Many scientists are currently attempting to identify a urinary biomarker for Overactive Bladder Syndrome (OAB). In these studies, urine creatinine is commonly used to normalise for urinary proteins. In the field of urinary cytokines, some authors routinely perform creatinine normalisation [1] while others do not [2]. However, urinary creatinine concentrations can vary widely, leading to differing normalised results. As such, there has been an increasing trend to use urine osmolarity (as specific gravity) as a normalising factor. The present study aims to compare urinary creatinine and specific gravity with patient age, body mass index (BMI) and clinical history, to determine which is the better normalising factor.

As part of an ongoing study of urinary cytokines in OAB patients, midstream urine (MSU) samples were collected from women (median age of 64 (52-72)) with urinary incontinence at an urogynaecology clinic. A standardised history was routinely taken. The presence of leukocytes and specific gravity were determined by dipstick. Creatinine concentrations were quantitated by a creatinine ELISA (Sigma). Presence of a current UTI was assessed by the microbiology department (>107 CFU/mL). Data are presented as median and interquartile range (IQR); analysis by linear regression and Mann-Whitney t-tests.

Specific gravity (n=168 samples) ranged from 1.0 to 1.03. Patients with hypercholesterolemia had a significantly greater specific gravity (p<0.01, Table 1). Current or history of UTI did not affect specific gravity, however the presence of pyuria did (p<0.05, Table 1). There was a significant correlation of specific gravity and BMI (p<0.05) but not with age (Figure 1A). Urine creatinine was more highly variable, ranging from 0.25 to 46.5 µg/mL (n=136 samples). The normal range for urinary creatinine concentrations is 3-30µg/mL (WHO Guidelines [3]). However, 32% (44/136) of samples were found to be outside of this range. Of these, 11% (5/44) were <3µg/mL while 89% (39/44) were >30µg/mL. There was no significant difference in the urinary creatinine concentration with either patient age or BMI (Figure 1B), nor in relation to a variety of clinical conditions (Table 1). In addition, urinary creatinine was found to be inversely correlated with specific gravity (r=-0.30, p=0.0003).

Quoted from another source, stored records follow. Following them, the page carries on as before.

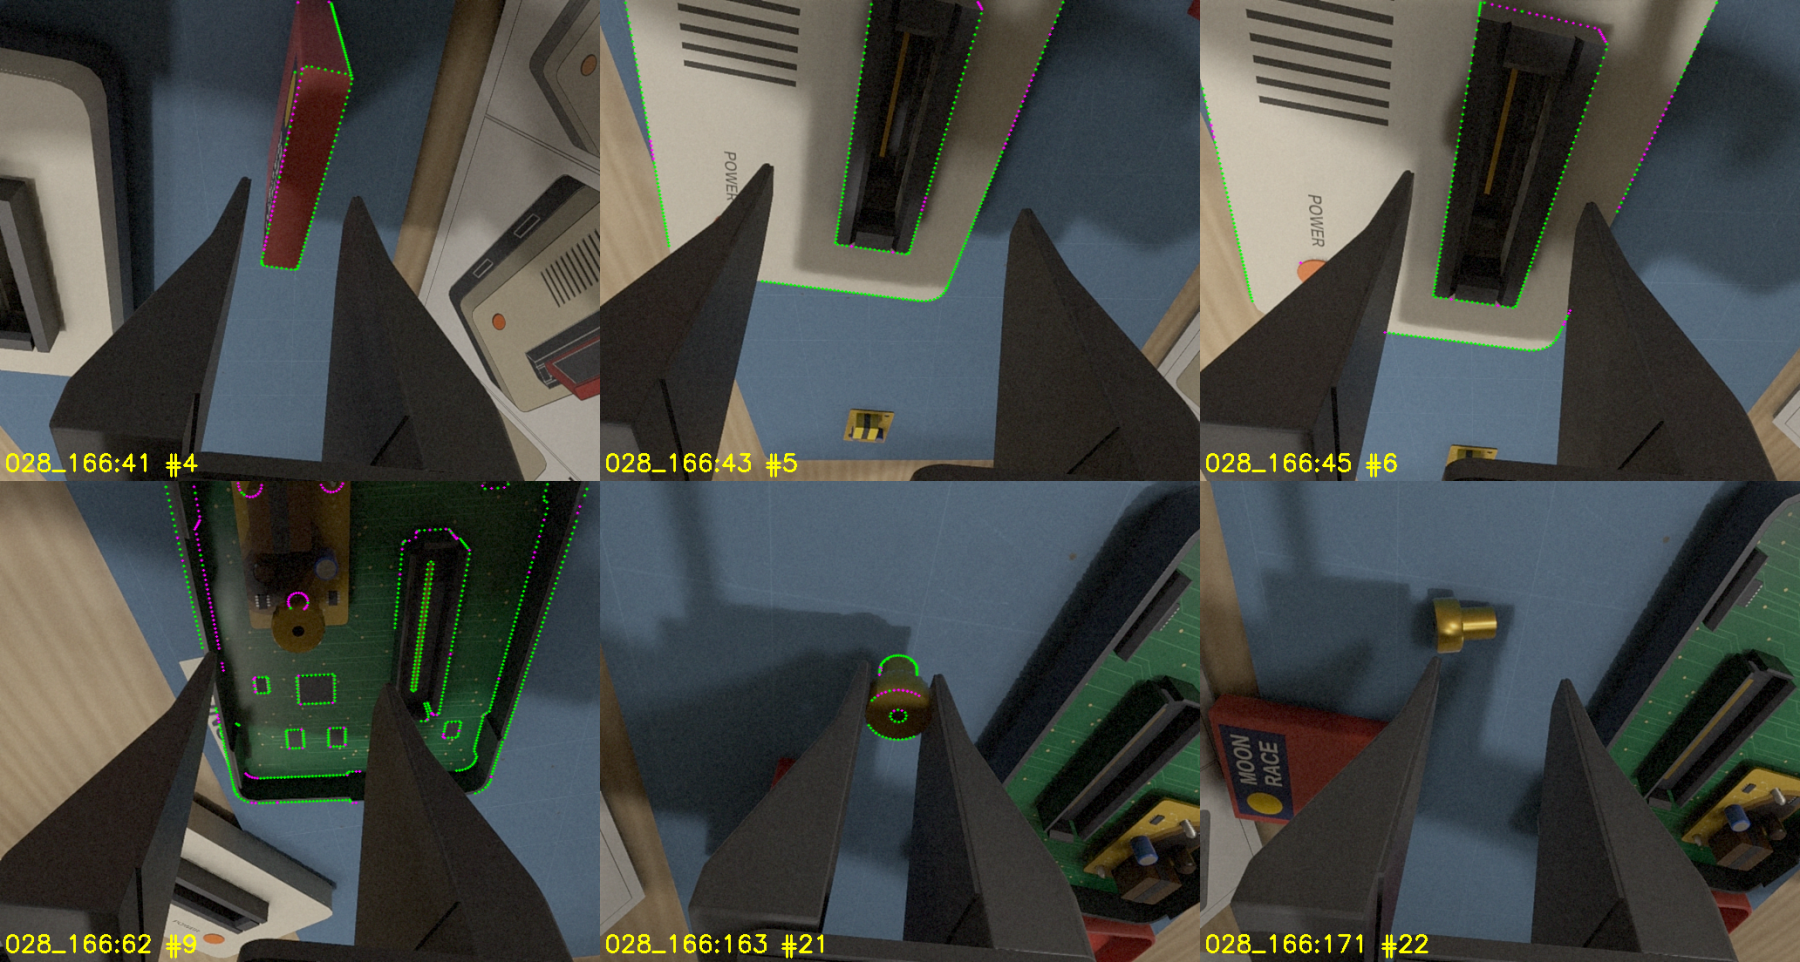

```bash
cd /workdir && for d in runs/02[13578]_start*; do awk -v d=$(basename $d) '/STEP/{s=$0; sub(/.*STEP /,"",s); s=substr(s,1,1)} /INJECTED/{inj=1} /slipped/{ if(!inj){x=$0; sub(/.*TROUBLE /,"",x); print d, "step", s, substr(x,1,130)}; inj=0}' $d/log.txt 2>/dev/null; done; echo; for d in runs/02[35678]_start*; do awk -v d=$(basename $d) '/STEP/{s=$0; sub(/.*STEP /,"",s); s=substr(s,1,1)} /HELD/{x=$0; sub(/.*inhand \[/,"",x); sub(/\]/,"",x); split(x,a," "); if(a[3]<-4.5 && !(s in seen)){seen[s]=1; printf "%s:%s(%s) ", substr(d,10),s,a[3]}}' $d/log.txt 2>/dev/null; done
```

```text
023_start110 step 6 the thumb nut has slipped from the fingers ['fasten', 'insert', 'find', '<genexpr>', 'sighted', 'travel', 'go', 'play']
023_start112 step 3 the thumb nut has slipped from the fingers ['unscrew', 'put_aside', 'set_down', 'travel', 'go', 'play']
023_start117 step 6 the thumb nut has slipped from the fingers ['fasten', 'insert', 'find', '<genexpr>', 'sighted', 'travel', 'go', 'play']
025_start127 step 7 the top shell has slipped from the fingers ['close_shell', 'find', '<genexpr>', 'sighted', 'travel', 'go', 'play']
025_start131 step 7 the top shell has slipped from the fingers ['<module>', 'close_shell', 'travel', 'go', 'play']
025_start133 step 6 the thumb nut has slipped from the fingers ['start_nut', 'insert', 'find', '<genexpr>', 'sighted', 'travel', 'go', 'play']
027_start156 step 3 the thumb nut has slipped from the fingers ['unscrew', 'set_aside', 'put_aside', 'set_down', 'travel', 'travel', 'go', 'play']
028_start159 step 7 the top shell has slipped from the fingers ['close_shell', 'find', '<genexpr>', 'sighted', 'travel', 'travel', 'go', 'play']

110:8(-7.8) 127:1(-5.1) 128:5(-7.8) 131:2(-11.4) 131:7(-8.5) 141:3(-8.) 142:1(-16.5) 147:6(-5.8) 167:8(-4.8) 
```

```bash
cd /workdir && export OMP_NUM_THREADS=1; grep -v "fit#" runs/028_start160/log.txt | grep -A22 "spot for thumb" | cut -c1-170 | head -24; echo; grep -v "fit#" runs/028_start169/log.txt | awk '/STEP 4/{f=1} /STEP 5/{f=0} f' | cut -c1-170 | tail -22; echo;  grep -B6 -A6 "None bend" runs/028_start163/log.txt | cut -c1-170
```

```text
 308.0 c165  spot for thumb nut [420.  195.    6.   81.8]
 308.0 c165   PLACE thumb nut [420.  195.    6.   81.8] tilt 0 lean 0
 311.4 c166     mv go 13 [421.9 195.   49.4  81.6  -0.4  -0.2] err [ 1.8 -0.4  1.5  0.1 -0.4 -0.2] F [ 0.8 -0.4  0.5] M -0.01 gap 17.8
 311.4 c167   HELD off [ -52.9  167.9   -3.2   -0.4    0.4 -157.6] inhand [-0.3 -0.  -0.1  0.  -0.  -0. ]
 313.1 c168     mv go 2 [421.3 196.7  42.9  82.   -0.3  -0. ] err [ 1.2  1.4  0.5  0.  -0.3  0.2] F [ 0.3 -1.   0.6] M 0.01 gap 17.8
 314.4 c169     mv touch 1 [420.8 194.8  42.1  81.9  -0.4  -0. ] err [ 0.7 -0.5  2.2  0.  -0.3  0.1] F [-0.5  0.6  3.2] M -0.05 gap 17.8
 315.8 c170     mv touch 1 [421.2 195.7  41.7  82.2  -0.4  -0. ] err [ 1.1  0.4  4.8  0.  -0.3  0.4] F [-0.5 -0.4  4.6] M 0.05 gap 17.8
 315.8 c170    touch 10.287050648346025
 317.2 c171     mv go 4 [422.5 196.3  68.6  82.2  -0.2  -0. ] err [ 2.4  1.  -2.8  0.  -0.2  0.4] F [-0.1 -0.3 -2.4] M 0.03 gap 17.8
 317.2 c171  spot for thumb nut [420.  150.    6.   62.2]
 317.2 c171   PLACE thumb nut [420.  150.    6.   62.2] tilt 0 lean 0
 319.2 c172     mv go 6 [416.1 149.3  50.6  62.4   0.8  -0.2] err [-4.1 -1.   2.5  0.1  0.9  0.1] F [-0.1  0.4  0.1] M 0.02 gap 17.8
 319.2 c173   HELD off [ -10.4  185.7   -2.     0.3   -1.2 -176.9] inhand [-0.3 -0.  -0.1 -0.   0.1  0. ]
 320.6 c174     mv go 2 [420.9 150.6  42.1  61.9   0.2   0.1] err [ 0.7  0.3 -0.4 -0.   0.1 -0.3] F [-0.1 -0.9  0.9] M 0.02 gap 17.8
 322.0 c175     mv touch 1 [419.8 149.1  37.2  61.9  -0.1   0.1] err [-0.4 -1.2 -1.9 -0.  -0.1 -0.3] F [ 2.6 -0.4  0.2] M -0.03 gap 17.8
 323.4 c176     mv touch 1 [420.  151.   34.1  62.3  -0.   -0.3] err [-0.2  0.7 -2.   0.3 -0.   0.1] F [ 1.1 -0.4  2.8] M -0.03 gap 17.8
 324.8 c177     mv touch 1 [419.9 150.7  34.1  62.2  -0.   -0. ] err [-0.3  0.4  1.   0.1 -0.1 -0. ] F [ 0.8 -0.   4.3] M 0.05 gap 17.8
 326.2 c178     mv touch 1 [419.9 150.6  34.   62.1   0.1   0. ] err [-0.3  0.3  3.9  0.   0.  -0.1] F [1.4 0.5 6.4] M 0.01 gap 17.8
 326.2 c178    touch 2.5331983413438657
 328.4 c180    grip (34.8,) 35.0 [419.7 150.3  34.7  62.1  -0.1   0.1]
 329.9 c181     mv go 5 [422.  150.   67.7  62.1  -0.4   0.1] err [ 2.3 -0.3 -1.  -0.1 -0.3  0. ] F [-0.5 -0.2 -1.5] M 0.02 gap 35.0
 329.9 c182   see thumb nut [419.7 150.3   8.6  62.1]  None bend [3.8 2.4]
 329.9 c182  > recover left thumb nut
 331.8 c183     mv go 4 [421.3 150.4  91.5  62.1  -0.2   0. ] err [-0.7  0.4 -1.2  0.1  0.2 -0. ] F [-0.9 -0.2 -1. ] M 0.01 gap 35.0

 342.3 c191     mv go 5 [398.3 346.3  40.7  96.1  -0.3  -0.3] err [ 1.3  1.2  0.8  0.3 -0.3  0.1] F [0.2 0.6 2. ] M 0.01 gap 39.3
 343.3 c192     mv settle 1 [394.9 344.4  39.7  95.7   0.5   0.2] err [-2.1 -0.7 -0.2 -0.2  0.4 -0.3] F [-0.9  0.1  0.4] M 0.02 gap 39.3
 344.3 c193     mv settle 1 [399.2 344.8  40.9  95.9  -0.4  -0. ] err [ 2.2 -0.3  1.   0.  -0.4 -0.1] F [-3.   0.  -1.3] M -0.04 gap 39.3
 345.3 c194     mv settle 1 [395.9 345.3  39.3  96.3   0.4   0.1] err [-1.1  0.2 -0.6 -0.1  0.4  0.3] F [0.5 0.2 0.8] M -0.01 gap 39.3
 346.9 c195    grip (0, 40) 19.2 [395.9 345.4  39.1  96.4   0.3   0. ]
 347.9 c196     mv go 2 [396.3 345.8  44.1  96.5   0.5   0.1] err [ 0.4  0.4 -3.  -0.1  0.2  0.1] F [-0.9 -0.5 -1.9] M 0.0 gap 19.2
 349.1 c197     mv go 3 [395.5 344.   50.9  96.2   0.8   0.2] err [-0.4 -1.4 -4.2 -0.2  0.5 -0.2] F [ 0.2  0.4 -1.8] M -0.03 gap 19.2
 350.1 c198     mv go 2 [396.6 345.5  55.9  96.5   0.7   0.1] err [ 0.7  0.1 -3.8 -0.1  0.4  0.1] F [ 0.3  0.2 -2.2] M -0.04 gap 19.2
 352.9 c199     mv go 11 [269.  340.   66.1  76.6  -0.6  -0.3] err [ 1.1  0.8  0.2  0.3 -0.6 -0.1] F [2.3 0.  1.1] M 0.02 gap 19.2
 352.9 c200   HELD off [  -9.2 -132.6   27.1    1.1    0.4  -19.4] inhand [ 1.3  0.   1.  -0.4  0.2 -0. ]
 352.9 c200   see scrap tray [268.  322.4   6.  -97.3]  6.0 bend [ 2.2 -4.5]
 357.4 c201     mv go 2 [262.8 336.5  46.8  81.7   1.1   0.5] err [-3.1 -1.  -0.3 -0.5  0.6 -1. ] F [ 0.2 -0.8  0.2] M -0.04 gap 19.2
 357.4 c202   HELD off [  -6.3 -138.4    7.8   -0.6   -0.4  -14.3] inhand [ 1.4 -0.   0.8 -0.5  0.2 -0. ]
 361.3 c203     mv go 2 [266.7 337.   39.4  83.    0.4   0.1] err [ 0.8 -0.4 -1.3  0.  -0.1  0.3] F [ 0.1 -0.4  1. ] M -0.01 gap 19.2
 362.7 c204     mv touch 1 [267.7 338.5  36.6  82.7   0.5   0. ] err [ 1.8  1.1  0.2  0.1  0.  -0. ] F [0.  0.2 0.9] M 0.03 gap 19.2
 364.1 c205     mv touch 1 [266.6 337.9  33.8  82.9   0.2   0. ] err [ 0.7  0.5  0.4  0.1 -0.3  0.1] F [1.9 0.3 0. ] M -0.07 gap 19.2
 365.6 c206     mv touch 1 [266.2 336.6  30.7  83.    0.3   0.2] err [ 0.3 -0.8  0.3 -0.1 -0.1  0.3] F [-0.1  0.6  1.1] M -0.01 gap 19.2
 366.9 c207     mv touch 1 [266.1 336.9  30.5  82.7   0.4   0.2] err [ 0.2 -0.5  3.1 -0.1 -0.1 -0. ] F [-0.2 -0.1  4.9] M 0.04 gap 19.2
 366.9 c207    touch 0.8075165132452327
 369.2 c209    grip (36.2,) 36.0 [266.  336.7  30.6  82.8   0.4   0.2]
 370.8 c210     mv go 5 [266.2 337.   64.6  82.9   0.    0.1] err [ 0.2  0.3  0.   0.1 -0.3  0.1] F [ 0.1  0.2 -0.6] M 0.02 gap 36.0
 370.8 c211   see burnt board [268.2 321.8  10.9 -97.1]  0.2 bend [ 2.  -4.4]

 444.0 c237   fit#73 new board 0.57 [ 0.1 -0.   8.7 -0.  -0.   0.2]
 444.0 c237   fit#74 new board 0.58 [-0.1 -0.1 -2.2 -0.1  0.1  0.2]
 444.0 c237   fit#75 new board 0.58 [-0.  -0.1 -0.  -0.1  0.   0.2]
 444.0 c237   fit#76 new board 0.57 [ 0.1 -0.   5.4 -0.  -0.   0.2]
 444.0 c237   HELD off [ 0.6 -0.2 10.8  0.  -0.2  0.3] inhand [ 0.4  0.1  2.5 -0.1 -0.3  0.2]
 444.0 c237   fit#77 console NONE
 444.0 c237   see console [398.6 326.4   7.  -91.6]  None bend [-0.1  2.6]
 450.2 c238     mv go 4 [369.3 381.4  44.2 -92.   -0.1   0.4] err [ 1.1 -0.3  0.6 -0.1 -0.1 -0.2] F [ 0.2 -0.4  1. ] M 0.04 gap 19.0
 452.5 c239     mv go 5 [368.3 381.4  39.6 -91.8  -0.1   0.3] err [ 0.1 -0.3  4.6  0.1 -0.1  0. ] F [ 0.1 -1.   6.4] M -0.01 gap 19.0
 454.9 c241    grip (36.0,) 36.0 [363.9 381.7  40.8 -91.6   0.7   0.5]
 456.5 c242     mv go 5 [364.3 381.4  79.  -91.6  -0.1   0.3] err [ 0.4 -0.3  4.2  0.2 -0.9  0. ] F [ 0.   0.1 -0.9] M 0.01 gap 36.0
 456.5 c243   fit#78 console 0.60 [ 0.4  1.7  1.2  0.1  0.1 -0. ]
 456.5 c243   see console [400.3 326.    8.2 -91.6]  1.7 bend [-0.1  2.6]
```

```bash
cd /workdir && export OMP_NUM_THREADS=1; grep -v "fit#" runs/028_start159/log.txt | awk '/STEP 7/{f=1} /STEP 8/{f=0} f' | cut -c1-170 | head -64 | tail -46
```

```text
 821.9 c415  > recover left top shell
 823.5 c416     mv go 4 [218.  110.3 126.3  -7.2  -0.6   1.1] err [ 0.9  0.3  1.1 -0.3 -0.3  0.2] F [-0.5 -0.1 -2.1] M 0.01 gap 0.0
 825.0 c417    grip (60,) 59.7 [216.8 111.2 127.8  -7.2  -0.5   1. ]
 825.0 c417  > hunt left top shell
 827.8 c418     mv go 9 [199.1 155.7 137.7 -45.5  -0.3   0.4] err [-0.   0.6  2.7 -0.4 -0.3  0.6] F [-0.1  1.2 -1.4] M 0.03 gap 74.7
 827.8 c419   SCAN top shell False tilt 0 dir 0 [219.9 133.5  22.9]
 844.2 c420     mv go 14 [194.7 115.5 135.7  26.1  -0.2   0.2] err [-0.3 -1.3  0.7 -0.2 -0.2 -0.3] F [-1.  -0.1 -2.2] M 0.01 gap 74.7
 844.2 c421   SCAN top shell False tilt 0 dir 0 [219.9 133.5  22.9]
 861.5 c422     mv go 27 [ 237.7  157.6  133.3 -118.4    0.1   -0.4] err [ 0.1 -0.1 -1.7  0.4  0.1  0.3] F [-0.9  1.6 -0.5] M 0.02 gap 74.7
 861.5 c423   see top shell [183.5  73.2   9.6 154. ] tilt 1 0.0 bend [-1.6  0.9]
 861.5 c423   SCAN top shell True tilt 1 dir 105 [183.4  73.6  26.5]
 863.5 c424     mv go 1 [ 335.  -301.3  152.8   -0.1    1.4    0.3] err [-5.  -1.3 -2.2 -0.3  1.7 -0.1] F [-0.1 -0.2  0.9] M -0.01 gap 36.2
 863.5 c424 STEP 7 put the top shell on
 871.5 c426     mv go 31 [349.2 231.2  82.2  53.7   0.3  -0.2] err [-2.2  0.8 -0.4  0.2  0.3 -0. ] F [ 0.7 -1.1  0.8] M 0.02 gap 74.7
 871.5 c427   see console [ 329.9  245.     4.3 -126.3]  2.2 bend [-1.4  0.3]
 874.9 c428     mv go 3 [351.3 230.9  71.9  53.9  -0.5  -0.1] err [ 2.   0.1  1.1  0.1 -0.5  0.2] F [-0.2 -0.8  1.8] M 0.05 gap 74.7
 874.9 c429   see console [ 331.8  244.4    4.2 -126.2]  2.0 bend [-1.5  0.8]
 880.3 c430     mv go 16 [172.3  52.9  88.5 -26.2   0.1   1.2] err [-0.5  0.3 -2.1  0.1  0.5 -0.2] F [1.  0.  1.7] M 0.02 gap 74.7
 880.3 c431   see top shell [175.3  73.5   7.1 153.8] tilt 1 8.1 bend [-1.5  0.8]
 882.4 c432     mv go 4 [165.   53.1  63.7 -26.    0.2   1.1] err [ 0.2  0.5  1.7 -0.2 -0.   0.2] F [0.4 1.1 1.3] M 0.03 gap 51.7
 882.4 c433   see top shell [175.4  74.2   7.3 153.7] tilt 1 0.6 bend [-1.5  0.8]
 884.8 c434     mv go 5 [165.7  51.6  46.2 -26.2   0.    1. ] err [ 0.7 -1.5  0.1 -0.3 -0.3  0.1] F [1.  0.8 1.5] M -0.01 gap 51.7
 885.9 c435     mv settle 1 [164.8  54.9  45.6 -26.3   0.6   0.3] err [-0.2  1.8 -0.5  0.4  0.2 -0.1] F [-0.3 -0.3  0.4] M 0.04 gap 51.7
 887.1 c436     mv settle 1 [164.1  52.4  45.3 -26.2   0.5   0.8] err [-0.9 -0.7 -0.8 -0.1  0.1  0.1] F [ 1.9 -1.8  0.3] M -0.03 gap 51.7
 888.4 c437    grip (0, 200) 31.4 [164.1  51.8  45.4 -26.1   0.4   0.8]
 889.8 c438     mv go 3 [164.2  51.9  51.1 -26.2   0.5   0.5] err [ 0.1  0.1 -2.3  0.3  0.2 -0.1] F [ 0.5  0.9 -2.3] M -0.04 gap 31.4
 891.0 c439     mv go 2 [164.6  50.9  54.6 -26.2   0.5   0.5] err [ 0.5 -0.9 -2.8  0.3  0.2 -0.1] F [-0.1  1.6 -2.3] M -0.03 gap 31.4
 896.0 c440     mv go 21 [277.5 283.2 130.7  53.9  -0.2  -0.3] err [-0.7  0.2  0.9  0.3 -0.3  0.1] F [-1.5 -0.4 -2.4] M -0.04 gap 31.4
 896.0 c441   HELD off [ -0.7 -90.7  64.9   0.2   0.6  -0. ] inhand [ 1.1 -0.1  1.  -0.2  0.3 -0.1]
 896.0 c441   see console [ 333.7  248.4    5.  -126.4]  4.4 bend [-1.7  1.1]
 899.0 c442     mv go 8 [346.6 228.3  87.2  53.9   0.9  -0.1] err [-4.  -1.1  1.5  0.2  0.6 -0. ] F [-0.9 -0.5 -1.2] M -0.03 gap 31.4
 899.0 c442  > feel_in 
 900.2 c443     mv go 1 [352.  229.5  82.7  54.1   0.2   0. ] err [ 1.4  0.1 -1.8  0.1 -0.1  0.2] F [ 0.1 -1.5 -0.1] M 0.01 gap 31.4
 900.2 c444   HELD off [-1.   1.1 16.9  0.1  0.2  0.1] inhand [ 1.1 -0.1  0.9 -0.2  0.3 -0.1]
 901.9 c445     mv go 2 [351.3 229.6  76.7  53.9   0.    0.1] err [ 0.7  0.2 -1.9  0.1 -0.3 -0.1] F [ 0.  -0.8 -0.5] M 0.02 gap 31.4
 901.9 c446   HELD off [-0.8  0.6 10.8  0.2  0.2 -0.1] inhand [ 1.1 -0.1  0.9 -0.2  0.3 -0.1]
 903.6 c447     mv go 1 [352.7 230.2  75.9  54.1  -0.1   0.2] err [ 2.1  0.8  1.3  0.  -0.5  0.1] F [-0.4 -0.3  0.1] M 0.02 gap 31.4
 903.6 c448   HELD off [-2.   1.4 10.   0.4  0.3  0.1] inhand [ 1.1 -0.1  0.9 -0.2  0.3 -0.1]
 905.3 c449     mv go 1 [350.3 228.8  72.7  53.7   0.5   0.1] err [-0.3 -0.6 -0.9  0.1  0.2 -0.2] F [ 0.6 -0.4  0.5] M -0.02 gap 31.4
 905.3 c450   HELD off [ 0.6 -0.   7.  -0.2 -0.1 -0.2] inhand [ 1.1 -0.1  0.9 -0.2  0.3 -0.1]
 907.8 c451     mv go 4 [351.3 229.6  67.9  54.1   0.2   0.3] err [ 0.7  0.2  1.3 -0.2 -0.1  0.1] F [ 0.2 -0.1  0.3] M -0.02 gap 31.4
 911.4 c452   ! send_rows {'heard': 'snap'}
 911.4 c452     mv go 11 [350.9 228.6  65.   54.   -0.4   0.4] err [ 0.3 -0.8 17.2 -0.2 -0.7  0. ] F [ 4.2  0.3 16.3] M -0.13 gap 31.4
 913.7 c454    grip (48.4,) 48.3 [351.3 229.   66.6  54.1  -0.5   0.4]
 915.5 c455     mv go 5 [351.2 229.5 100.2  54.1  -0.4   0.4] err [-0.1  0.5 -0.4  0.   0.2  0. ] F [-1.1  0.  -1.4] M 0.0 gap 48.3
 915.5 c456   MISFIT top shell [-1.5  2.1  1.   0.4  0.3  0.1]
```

Urinary creatinine has been used previously as a normalisation factor for studies of urinary proteins such as cytokines. However, our study found that the concentration of urinary creatinine was highly variable, with 32% of samples found to be outside the normal range. It has been previously suggested that urinary creatinine concentration decreased with age [3], however this correlation was not found in the current study. Our results also did not show any significant variation in urinary creatinine with the clinical conditions examined. 
Somewhat surprisingly there was an inverse correlation between urinary creatinine and urine osmolarity. Urine osmolarity (as specific gravity) was found to be less variable than urinary creatinine in the population studied. Specific gravity was influenced by patient BMI, the presence of hypercholesterolemia and the presence of pyuria.

The results of this study do not clearly demonstrate the superiority of either urinary creatinine or specific gravity as a normalisation factor in this OAB patient sample. While the results for creatinine were not influenced by comorbidity, the wide variability in urinary concentrations of creatinine causes concern, as does the lack of correlation with age. Specific gravity, on the other hand, showed less variability but was affected by conditions that are common in OAB patients.

Tyagi et al., 2010 Urine cytokines suggest an inflammatory response in the overactive bladder: a pilot study. Int Urol Nephrol 42: 629-635
Kim et al., 2006 Nerve growth factor and prostaglandins in the urine of female patients with Overactive Bladder, J Urol 175(5): 1773–1776
Barr et al (2005) Urinary creatinine concentrations in the U.S. population: Implications for urinary biologic monitoring measurements. Env Health Persp 113(2):192-200.